Safety Tips for Hiking with Your Dog
Tips for Hiking With Your Dog
Dogs love a good trek outside. All of nature’s intriguing sights, sounds, and smells–and plenty of exercise–make for a good day in your dog’s life. And the companionship these pets provide can make hikes extra memorable for you and your family.
While your dog may seem resilient and able to conquer almost any terrain, it’s important to take special precautions before, during, and after your hike. Here are a vet-approved tips and recommendations for dog hiking gear to keep your pup safe and healthy as you explore the great outdoors together.
Before the Hike
Choose Your Hiking Trail Wisely
Dr. Marcella Ridgway, a board-certified internal medicine specialist and professor of veterinary clinical medicine at the University of Illinois at Urbana-Champaign, says length, type of terrain, and weather are all important factors for determining if your dog is ready for the hike. In other words, if you live in a flat area, don’t head for the mountains without first conditioning your dog for steep climbs.
Use a resource such as Trail Finder, which can help you discover trails based on location, difficulty level, and length, and you can filter for trails that are dog-friendly.
Pack Smart: First Aid for Hiking Dogs
Prepare a first-aid kit. Marcella, who is active in the search-and-rescue community and enjoys hiking with her own dogs, says the kit doesn’t have to be elaborate. Bring bandaging materials such as trauma pads and gauze, adhesive tape, a spray or ointment to promote clotting, zip ties that can be used to fashion a make-shift splint with tree branches, and an inexpensive pair of wire cutters to cut vines or wire should they become wrapped around your dog. Marcella is able to pack these essentials into the pocket of a pair of cargo pants. She says it’s also a good idea to bring a small jacket or two that can function as a gurney if you need to carry your dog out of the woods.
Keep in mind that if you have to treat a wound, your dog may react to the pain by biting, so ask your vet to show you how to make a temporary muzzle out of a leash or gauze that prevents biting but also allows your dog to pant.
Day-Of Safety Prep
Before you and your dog set out for the day, note where the closest vet or emergency facility is.

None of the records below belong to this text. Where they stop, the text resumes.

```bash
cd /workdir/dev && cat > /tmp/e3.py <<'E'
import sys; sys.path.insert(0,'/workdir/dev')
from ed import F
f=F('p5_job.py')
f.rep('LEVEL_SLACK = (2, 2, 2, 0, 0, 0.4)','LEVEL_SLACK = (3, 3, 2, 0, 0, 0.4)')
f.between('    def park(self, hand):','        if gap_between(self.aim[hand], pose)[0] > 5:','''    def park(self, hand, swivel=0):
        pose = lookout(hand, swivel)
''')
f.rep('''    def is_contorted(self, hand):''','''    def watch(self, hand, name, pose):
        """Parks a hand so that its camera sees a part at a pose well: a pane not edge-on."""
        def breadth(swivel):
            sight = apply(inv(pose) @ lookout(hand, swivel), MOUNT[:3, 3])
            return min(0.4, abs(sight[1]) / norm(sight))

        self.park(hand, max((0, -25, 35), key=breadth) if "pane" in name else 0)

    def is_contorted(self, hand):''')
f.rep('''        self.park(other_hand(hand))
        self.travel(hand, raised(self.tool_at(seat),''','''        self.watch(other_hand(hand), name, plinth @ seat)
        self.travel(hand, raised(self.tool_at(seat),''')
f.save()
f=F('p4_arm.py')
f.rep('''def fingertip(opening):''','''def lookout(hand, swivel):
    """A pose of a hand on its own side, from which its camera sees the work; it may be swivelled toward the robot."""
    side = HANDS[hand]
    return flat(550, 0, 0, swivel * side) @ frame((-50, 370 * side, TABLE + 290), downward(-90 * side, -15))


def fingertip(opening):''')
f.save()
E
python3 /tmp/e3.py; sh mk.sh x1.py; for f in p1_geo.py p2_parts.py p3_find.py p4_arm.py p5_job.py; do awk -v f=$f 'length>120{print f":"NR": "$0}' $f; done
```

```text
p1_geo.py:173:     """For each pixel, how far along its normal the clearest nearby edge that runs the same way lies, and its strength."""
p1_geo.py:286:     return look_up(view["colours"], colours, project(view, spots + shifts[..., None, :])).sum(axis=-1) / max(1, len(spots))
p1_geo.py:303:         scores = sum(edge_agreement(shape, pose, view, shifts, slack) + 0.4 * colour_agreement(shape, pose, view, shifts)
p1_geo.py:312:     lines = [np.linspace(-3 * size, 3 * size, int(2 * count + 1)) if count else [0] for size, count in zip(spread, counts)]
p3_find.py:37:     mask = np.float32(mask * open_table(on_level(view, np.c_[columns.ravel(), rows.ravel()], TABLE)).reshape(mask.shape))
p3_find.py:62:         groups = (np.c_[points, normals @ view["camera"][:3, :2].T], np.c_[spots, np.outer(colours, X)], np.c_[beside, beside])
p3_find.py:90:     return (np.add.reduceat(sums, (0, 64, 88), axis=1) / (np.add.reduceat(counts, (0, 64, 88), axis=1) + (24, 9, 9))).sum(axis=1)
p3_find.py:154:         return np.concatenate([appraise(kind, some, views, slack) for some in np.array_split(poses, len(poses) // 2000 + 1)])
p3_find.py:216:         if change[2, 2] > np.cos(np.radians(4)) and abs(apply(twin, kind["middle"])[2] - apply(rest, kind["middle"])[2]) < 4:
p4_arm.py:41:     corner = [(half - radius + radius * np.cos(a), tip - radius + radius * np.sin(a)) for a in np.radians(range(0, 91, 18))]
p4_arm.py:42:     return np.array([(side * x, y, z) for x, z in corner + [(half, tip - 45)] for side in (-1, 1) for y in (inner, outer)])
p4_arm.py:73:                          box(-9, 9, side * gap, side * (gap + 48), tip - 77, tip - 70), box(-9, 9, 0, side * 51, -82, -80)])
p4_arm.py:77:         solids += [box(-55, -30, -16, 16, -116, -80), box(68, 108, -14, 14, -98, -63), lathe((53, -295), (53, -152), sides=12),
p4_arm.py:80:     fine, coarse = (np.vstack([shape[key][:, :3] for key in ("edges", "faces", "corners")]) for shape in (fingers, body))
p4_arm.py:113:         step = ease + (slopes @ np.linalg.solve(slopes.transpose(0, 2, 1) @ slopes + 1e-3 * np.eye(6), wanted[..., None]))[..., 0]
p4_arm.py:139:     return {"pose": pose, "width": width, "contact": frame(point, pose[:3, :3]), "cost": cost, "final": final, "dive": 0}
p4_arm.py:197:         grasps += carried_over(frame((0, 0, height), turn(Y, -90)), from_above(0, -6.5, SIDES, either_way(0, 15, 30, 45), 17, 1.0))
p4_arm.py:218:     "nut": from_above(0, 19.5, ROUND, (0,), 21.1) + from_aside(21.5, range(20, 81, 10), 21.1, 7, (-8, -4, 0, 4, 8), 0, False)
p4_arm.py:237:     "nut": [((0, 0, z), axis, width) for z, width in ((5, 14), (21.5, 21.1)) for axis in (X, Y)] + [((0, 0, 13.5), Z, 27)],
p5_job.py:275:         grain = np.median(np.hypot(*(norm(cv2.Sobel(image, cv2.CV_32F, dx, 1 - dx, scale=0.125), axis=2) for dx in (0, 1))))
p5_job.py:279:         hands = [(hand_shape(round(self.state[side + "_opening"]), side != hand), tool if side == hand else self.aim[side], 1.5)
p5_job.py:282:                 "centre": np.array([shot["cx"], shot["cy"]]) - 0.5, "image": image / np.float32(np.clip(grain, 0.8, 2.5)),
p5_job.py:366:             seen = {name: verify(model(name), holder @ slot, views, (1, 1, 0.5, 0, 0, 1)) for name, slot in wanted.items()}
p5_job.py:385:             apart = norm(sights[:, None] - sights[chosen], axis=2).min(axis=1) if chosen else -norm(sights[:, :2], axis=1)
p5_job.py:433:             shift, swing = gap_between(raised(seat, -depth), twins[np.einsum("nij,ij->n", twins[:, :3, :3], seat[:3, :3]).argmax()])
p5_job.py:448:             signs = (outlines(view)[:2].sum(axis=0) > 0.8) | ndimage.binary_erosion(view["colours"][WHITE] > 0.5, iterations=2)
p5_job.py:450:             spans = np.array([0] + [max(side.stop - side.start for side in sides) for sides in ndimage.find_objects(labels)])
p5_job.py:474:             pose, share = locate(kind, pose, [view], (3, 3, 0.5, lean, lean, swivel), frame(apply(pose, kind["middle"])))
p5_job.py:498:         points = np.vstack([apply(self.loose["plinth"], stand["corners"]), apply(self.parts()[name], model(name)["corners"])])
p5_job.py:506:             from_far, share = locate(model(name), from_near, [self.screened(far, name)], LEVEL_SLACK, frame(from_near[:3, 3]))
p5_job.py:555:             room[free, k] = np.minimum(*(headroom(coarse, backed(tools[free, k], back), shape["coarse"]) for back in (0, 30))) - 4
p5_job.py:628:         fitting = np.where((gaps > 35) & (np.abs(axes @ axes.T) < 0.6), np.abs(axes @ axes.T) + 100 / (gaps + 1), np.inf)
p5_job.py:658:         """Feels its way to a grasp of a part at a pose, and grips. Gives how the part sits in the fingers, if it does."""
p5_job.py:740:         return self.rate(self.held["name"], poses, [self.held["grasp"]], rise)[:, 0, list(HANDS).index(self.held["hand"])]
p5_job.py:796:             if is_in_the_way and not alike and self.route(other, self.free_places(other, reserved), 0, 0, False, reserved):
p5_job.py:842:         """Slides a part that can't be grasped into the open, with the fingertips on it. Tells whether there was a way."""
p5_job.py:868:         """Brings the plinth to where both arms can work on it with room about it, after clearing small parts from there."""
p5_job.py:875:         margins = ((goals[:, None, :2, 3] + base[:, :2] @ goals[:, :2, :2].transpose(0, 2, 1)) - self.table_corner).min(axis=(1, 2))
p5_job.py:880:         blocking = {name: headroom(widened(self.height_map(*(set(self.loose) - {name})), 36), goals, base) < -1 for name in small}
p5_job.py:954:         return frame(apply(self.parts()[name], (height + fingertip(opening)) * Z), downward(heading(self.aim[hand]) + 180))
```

Also, while your dog may be on a routine preventative regimen for ticks and fleas, it’s a good idea to take some additional precautions before hikes. “In the woods, I will spruce up with a spray or tick collars for extra protection,” Marcella says.
During the Hike
Don’t assume your dog can drink from rivers or streams; carry water for them to prevent disease. The amount of water each dog needs for a hike will vary. Know your dogs and train them to take water while walking using a dog thermos or collapsible bowl. Marcella says you can even add flavoring to the water to make it tastier and more enticing.
To Leash or Not to Leash?
“A lot of people like to hike with their dogs off leash,” Marcella says, “but that comes with its own risks. Unknown territory, exciting things like squirrels, sudden noises, and shifting terrain can offer real challenges.” Even in parks and on trails, vehicles on access roads pose a threat to your dog.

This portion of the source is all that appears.